Обратимся же к четвёртому брату. Он просто неподражаем. Тело у него стремится к шару, не считая тонких конечностей, глаза тоже круглые и навыкате и всё время моргают. Говорит он утробным квакающим голосом, и когда слишком часто разевает свою лягушачью пасть, распространяется запах гнилостных болотных испарений. А уж руки ему пожимать никто не любит – слишком уж они липкие и холодные, хуже даже, чем у второго брата. Зоб у него всё время вздымается и опускается, и кажется, что фрак на нём разойдётся в любой момент. Ещё этот брат очень любит всех поддевать и надувать, а потом заливаться своим квакающим вибрирующим хохотом, за что тут же рискует получить по лысому затылку. В общем, такое впечатление, что перед вами господин Жаб, сошедший со страниц сказок Кеннета Грэма, только более мерзопакостный.
Такая вот компания. А что же, скажите вы в который раз, из себя представляют духовный наставник и шестой брат? Ну, с духовником-то всё проще, лицо его прячется за дремучими, как вековой лес, бровями, и не менее окладистыми бакенбардами. Можно подумать, что и лица-то вовсе нет, так, волосы одни в клубах дыма колыхаются. Оно, может, и верно, кто его знает.
А про шестого что-либо конкретное вообще трудно сказать, известно лишь, что обыкновенно появляется он откуда-то из-за спины духовника. Поэтому никто его в оборот и не берёт за его сомнительное происхождение.

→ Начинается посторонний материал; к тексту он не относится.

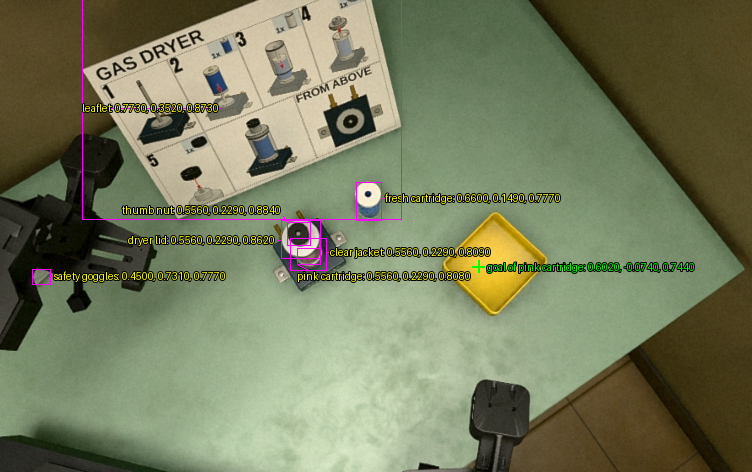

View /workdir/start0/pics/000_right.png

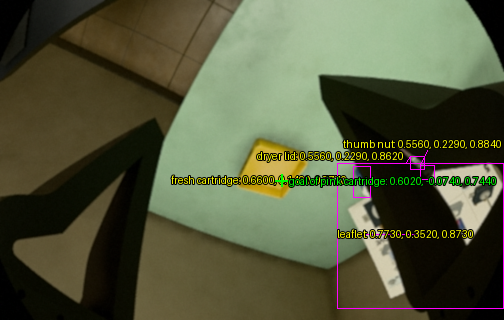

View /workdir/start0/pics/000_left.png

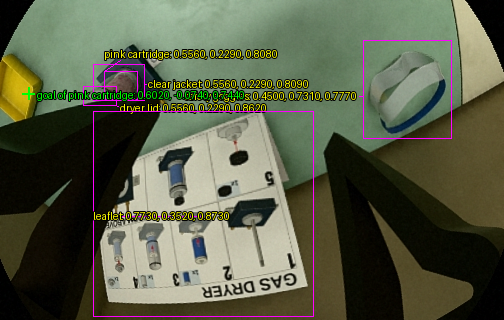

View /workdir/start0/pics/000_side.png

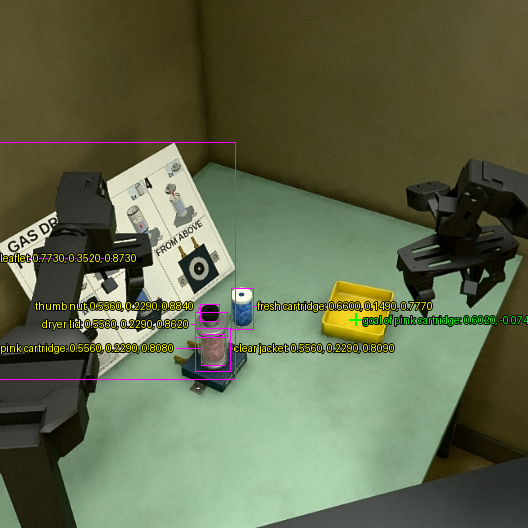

А уж как выглядит сей прелюбопытнейший субъект, никто из братьев ничего вразумительного сказать просто не в состоянии.
Так к чему, собственно, все эти разглагольствования? Ах да, случился с братьями как-то один случай, что называется, из ряда вон. Дело было так. Собрались они, как заведено, и ждут уже шестого, как вдруг заместо него вылазает какая-то чумазая баба и начинает орать сиплым басом. Что было потом, одному дьяволу известно. Вот и всё, ребята.